Mr Barker was silent, and looked thoughtful.
“Are we wrong, Sir?” asked Charles. “Have we got high-flown or mistaken notions about this? or is it presumptuous in us, who are so poor, and under great obligations, to affect a choice for our brother?”
“No, my dear boy; none of these. I was silent because I was thinking of a sad story, and wondering whether I should tell it you. Have you quite made up your minds to reject Mr Rathbone’s offer?”
“That depends on your opinion,” said Jane. “If you shew us that Charles’s ideas of the hazard and probable misery of such a destination, are mistaken, we must deliberate further: but if what I have heard be true, I would as soon see Alfred in his coffin as incur so fearful a responsibility.”
“I think what Charles has said is all true: but, my dears, you must prepare yourselves for something which will be to you very terrible.”
“Mr Rathbone’s displeasure,” said Charles. “I feared that: but grateful as we are and ought to be for his most disinterested generosity to us, we ought to look on his gifts as curses, if they take from us the liberty of unbiassed choice, where the moral welfare of a brother is in question.”
“Say so in your reply to him, Charles.”
“But it may be,” said Jane, “that he will not be displeased. We take for granted much too readily, I think, that he will misunderstand us.”
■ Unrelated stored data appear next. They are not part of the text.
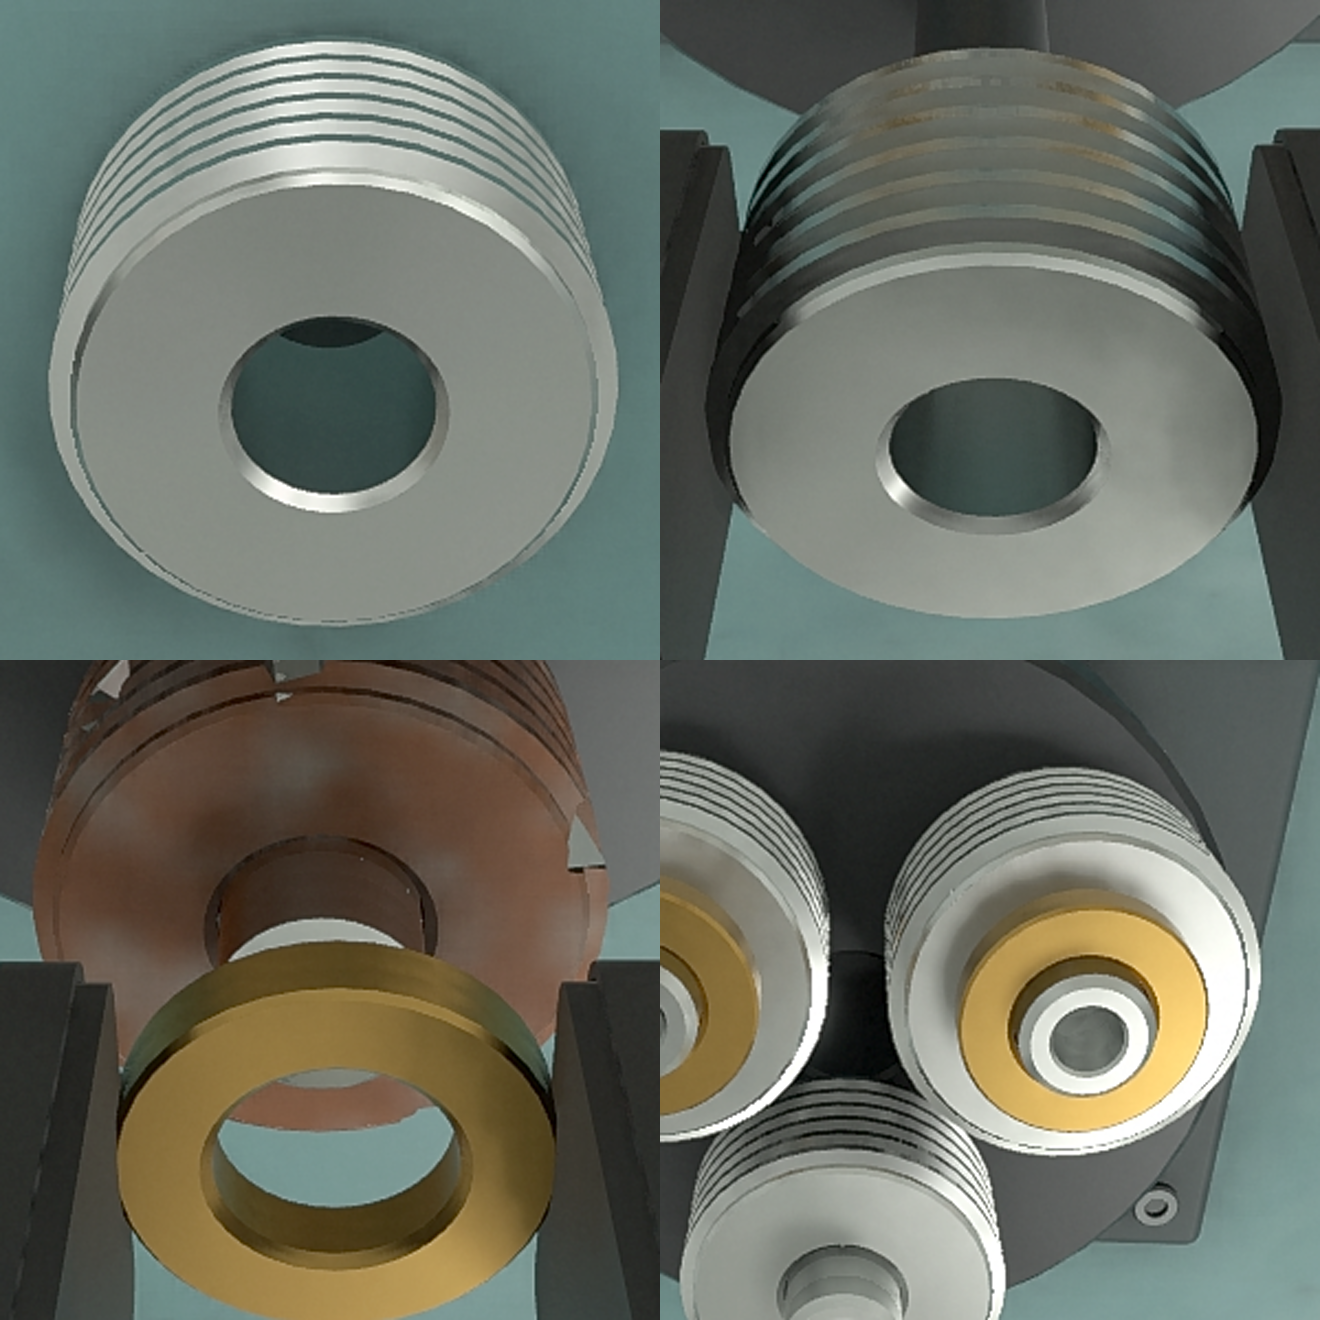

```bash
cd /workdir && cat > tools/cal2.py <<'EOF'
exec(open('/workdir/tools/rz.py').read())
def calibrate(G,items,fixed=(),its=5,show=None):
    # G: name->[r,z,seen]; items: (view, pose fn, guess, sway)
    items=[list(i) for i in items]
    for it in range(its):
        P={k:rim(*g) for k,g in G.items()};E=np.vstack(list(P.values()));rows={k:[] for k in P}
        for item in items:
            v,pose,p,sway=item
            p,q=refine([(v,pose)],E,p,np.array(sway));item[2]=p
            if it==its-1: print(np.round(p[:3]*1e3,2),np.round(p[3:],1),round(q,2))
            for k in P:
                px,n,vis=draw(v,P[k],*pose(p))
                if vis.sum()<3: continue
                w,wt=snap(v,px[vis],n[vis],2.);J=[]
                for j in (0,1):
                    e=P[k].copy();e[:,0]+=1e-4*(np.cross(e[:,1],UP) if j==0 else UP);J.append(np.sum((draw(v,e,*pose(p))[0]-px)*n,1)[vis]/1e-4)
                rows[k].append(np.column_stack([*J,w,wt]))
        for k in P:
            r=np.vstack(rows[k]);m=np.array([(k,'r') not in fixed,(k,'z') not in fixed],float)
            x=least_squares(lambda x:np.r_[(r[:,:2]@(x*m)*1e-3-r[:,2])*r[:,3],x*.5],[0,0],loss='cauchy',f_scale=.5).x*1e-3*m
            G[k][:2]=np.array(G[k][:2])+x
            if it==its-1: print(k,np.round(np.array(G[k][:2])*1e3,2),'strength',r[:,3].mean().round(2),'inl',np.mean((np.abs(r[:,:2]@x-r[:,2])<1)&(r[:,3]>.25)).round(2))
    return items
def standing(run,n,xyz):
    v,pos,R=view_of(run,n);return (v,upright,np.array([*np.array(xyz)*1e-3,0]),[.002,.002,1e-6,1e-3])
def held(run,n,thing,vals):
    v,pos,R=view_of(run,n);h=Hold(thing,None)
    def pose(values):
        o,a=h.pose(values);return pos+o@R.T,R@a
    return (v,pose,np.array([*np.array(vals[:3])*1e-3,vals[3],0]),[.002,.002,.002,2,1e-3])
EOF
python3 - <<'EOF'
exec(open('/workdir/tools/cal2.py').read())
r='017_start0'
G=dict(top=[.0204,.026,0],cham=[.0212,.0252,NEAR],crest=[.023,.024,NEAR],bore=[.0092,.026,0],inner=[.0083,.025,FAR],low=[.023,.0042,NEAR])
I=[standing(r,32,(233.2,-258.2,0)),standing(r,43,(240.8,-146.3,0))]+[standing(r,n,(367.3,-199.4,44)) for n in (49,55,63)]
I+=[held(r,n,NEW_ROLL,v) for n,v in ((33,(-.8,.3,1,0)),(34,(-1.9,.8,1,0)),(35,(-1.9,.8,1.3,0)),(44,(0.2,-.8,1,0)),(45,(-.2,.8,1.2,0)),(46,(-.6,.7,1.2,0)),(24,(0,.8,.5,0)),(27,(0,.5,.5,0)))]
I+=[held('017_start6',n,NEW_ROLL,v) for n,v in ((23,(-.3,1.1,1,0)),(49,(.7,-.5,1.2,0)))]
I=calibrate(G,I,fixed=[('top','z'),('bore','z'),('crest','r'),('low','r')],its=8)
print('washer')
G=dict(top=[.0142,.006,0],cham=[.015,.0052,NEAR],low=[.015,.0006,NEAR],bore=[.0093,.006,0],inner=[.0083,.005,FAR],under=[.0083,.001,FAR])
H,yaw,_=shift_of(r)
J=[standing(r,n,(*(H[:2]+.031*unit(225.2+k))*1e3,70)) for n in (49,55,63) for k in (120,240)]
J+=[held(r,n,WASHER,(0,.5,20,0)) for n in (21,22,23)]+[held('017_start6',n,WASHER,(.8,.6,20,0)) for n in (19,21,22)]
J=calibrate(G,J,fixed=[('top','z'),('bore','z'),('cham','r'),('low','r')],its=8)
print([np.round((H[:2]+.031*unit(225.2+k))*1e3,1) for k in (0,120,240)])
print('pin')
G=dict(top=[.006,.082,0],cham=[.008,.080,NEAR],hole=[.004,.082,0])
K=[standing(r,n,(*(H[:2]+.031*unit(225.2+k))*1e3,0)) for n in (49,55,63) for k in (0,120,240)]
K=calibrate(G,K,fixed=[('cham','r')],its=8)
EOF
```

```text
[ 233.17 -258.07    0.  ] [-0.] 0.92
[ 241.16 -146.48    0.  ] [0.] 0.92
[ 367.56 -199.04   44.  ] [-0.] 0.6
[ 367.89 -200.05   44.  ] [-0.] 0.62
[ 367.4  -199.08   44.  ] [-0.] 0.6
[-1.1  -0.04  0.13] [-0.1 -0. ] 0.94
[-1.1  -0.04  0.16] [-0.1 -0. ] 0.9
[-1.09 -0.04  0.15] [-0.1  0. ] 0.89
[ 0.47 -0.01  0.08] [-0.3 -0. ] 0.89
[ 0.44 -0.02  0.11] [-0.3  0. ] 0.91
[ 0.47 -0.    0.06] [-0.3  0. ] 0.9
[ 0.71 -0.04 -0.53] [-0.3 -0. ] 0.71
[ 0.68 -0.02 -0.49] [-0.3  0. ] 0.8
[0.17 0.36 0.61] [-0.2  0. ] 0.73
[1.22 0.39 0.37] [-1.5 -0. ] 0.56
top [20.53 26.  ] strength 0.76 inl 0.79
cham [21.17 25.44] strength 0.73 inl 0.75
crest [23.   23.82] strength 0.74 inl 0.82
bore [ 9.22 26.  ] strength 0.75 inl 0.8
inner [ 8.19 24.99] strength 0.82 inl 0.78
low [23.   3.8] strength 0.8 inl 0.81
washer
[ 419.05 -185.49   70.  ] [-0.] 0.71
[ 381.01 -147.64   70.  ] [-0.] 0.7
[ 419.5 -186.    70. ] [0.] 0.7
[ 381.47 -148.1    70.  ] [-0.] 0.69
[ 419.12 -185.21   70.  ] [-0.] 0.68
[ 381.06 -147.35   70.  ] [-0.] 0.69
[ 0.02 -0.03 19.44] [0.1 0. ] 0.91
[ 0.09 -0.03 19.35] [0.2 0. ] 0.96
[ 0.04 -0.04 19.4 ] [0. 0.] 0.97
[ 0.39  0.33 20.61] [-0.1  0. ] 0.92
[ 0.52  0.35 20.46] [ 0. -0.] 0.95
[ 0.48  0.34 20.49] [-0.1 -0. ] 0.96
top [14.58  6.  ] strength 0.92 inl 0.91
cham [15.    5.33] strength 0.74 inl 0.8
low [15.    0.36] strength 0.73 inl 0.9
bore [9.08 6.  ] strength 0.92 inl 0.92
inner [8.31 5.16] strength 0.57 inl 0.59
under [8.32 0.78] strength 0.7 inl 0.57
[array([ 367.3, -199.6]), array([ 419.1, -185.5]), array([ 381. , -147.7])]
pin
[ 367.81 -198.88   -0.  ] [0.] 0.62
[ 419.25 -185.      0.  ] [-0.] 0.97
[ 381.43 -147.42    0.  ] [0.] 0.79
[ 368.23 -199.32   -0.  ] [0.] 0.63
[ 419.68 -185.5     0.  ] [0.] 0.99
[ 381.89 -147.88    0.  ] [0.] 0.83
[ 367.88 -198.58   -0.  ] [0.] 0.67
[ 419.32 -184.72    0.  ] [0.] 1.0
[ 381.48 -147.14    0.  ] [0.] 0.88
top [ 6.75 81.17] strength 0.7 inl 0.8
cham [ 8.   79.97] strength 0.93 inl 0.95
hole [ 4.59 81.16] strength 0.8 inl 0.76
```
“Mr Rathbone’s temper is peculiar,” replied Mr Barker. “A somewhat haughty spirit was rendered imperious by the power and rank he possessed in India. Considering this, it is wonderful that he should retain so generous a disposition as his is; but every one knows, and Charles himself must have observed, that he cannot bear to be opposed, especially in any scheme of benevolence.”
Jane sighed. “At any rate,” said she, “he cannot prevent our being grateful for what he has done, and for his present kind intentions. It is hard to be obliged to estrange such a friend, but it would be harder still to devote Alfred to danger, and to temptations stronger than we dare encounter ourselves.”